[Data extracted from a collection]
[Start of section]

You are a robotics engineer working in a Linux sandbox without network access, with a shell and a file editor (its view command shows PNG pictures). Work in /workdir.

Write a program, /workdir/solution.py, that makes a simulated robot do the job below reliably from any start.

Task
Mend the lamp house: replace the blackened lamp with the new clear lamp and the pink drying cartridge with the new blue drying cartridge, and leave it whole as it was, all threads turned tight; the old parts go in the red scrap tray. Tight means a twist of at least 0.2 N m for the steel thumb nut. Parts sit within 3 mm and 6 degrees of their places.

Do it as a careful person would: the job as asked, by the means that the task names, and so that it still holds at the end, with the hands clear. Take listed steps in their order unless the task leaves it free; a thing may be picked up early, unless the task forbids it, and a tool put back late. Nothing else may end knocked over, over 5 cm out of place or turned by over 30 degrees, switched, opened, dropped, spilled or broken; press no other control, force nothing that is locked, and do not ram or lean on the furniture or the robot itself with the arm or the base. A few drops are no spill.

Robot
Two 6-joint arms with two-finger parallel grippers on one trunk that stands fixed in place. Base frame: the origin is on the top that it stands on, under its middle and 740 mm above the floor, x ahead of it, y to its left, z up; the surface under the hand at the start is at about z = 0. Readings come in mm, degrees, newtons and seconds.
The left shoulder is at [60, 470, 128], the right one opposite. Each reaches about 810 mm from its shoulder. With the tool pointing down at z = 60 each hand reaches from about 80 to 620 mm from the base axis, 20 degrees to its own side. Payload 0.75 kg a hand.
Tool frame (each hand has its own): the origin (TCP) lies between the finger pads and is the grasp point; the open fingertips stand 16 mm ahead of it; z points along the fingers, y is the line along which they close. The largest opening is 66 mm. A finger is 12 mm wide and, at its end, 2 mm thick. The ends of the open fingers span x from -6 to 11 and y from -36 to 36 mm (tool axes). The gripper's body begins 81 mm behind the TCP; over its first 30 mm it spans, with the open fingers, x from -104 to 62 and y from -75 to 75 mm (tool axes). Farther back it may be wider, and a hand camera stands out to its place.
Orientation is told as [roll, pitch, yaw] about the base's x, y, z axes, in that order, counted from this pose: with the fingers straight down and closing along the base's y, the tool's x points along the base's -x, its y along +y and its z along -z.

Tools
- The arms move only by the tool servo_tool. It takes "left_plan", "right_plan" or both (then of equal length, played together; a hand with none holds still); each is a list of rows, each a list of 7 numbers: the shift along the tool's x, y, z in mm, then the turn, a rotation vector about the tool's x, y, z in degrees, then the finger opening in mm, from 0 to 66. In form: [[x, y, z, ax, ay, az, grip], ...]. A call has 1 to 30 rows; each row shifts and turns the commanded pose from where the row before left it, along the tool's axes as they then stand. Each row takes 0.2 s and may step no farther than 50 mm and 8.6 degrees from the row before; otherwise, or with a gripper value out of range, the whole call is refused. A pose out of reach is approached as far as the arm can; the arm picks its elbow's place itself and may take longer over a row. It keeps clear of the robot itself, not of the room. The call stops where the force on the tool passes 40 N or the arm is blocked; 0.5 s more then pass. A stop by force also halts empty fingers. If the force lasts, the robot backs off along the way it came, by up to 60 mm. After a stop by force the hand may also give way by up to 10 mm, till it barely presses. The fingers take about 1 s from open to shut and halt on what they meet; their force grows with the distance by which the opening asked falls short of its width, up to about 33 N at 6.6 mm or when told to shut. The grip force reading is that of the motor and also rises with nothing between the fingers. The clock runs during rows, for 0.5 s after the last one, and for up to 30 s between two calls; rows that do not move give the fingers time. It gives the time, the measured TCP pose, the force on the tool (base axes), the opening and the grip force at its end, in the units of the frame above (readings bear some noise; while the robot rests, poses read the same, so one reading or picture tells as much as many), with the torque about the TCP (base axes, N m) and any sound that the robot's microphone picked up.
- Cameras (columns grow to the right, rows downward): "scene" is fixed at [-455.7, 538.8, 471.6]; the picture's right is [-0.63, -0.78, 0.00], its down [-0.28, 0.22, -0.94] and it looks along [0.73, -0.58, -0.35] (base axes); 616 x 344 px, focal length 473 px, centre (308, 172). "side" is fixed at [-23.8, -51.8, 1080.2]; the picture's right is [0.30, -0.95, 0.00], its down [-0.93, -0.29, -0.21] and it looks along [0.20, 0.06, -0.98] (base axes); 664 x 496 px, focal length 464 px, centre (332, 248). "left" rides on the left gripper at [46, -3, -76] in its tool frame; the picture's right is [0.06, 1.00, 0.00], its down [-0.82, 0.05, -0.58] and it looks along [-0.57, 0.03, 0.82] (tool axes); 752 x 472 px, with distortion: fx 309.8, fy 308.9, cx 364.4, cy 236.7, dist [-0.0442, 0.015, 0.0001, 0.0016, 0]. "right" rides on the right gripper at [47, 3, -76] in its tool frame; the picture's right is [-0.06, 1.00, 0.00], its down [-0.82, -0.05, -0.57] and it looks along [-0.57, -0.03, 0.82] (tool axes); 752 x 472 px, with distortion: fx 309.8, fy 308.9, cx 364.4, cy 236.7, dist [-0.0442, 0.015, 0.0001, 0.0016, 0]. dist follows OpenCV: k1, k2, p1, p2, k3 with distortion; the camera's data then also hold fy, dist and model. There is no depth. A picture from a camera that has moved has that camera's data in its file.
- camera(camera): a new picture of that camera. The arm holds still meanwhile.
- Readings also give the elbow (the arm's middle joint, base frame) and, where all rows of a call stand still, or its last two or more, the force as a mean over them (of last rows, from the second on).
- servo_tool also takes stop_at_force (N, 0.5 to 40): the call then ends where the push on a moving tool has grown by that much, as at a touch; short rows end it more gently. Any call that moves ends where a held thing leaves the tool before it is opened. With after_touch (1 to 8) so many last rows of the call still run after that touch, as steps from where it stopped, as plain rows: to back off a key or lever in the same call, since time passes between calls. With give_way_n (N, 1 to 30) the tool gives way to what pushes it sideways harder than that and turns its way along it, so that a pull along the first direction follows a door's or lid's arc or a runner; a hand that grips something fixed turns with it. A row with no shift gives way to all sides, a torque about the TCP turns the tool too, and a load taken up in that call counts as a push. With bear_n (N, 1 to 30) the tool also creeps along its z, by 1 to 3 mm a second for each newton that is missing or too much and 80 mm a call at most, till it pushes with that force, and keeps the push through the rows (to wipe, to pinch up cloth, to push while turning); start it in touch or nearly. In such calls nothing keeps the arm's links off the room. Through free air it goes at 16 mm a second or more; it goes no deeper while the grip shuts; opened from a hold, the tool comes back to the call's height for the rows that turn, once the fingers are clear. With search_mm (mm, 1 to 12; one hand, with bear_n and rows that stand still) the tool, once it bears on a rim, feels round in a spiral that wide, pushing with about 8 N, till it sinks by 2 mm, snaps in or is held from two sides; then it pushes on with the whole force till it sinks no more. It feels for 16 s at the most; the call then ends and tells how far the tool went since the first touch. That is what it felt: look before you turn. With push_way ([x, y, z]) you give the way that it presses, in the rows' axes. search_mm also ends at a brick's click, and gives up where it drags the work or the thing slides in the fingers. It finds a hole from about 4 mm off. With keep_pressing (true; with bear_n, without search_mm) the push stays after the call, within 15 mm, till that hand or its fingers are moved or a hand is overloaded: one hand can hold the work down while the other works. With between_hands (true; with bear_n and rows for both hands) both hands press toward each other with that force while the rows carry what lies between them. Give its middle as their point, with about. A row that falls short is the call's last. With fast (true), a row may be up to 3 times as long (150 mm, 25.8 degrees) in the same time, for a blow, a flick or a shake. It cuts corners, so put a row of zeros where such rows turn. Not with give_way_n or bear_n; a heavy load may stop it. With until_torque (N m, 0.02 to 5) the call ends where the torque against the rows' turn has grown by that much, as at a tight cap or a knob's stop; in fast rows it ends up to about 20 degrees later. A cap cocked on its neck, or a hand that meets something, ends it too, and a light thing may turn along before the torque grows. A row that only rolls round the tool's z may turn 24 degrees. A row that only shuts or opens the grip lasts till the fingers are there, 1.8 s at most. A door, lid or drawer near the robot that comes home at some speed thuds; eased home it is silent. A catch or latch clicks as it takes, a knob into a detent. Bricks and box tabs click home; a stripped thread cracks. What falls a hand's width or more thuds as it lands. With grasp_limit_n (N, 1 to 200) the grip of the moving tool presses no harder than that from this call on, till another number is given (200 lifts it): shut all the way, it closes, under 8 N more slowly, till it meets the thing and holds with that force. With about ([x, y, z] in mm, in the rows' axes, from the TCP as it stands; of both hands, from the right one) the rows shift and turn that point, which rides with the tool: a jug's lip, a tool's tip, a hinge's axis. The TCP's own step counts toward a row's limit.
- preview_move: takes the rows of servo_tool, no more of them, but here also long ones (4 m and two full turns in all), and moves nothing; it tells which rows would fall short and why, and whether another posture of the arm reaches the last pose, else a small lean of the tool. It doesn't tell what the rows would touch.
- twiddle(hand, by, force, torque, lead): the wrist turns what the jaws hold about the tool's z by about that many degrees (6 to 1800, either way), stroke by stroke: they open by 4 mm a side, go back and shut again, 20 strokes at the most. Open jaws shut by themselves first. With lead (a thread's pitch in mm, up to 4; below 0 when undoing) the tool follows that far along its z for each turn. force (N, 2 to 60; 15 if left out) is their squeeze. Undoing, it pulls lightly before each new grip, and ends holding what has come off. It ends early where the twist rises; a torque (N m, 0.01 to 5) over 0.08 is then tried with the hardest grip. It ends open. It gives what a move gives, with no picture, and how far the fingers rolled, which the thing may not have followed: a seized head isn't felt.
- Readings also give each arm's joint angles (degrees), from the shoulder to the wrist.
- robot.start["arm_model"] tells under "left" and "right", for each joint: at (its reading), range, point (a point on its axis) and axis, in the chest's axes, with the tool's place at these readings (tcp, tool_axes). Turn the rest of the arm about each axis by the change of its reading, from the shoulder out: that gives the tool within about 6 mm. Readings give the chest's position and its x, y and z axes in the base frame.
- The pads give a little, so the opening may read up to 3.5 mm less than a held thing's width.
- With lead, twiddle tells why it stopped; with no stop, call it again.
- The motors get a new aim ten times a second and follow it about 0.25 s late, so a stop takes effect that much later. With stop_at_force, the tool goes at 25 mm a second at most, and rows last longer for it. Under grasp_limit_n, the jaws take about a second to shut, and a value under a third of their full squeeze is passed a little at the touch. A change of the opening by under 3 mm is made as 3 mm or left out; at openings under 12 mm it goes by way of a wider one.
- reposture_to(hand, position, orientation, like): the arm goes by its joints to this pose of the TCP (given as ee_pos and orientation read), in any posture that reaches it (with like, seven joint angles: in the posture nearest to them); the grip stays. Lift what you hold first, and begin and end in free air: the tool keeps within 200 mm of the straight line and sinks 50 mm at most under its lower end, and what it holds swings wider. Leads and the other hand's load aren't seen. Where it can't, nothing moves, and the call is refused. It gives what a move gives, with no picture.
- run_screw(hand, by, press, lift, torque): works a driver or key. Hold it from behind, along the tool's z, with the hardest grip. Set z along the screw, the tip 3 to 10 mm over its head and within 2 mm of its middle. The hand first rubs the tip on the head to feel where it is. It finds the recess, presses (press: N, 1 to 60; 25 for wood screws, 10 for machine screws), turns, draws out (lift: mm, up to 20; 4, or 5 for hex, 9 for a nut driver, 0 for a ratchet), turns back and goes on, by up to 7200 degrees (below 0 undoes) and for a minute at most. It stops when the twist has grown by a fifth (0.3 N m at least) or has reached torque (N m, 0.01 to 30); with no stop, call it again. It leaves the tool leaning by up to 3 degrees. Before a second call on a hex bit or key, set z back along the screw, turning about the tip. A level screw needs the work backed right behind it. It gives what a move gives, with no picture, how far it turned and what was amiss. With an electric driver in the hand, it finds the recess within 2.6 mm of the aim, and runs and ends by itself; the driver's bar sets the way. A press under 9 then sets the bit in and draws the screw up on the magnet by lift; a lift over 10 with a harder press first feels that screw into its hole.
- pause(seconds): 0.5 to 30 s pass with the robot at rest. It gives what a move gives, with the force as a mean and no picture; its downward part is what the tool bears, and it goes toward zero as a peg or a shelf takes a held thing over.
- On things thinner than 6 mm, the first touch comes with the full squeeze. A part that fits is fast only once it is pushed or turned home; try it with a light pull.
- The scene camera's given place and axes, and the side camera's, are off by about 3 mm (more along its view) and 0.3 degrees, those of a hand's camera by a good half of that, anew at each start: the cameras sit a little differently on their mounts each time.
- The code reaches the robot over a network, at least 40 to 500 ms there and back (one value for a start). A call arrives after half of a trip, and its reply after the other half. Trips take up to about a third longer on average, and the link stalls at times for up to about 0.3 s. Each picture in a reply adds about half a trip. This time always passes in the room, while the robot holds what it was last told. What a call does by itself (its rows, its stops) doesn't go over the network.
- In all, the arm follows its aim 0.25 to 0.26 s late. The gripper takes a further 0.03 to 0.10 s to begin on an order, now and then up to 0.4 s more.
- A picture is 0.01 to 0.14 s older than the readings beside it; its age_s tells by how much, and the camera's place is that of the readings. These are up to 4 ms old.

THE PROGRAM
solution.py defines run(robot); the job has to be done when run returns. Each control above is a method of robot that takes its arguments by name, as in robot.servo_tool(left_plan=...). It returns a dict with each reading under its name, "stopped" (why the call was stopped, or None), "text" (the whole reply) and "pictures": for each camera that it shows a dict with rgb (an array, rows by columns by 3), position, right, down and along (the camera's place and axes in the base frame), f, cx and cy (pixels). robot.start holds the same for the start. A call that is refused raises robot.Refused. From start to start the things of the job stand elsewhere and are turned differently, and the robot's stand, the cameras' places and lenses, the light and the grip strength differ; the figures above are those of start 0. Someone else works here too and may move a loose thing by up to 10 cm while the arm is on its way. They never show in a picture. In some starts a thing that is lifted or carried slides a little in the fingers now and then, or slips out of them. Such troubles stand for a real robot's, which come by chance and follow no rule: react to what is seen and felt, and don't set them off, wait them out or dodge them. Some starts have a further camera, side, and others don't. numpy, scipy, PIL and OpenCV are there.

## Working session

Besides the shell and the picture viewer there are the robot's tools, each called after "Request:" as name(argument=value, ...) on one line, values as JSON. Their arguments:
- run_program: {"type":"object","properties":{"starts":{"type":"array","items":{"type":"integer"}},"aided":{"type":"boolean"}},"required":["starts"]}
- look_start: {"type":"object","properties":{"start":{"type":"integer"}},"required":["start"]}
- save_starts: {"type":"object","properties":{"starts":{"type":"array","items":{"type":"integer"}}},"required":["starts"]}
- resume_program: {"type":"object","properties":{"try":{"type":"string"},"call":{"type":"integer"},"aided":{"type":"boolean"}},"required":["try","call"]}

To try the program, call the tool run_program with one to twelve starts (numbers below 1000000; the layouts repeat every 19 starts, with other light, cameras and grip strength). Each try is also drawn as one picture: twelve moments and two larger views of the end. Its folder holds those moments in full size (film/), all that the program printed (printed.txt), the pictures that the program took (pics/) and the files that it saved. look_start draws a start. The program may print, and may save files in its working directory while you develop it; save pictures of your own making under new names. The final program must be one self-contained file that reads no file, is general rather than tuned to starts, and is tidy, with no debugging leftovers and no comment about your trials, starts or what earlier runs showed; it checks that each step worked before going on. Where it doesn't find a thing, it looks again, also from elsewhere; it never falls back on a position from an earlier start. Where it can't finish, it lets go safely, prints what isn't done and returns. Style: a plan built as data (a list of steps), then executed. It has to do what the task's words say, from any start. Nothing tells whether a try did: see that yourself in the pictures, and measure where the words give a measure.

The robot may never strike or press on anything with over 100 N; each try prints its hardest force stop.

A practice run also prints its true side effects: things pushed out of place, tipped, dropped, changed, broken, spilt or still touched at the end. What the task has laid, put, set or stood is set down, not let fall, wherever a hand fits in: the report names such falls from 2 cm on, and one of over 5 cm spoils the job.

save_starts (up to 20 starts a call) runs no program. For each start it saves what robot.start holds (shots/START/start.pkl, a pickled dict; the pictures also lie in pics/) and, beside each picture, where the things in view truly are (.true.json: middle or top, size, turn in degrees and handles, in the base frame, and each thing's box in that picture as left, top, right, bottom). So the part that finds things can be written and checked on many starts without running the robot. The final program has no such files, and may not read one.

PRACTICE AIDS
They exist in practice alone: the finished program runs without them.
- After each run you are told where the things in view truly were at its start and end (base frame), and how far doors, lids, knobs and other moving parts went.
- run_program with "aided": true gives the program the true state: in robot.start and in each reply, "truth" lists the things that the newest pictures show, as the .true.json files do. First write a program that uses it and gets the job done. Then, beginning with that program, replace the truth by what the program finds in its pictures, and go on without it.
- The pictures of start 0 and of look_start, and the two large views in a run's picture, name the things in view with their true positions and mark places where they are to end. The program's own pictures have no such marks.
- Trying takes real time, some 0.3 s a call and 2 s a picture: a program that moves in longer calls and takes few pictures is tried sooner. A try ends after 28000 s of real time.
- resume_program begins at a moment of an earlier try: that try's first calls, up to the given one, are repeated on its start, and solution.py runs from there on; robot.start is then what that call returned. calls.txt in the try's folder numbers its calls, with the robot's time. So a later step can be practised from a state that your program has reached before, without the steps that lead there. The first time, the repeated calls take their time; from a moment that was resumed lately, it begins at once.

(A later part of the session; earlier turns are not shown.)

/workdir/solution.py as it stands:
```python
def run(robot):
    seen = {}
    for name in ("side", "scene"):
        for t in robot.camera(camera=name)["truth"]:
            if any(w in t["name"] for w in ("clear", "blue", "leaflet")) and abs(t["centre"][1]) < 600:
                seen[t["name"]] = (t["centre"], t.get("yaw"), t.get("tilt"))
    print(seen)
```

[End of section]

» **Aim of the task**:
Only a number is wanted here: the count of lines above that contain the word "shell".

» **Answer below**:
2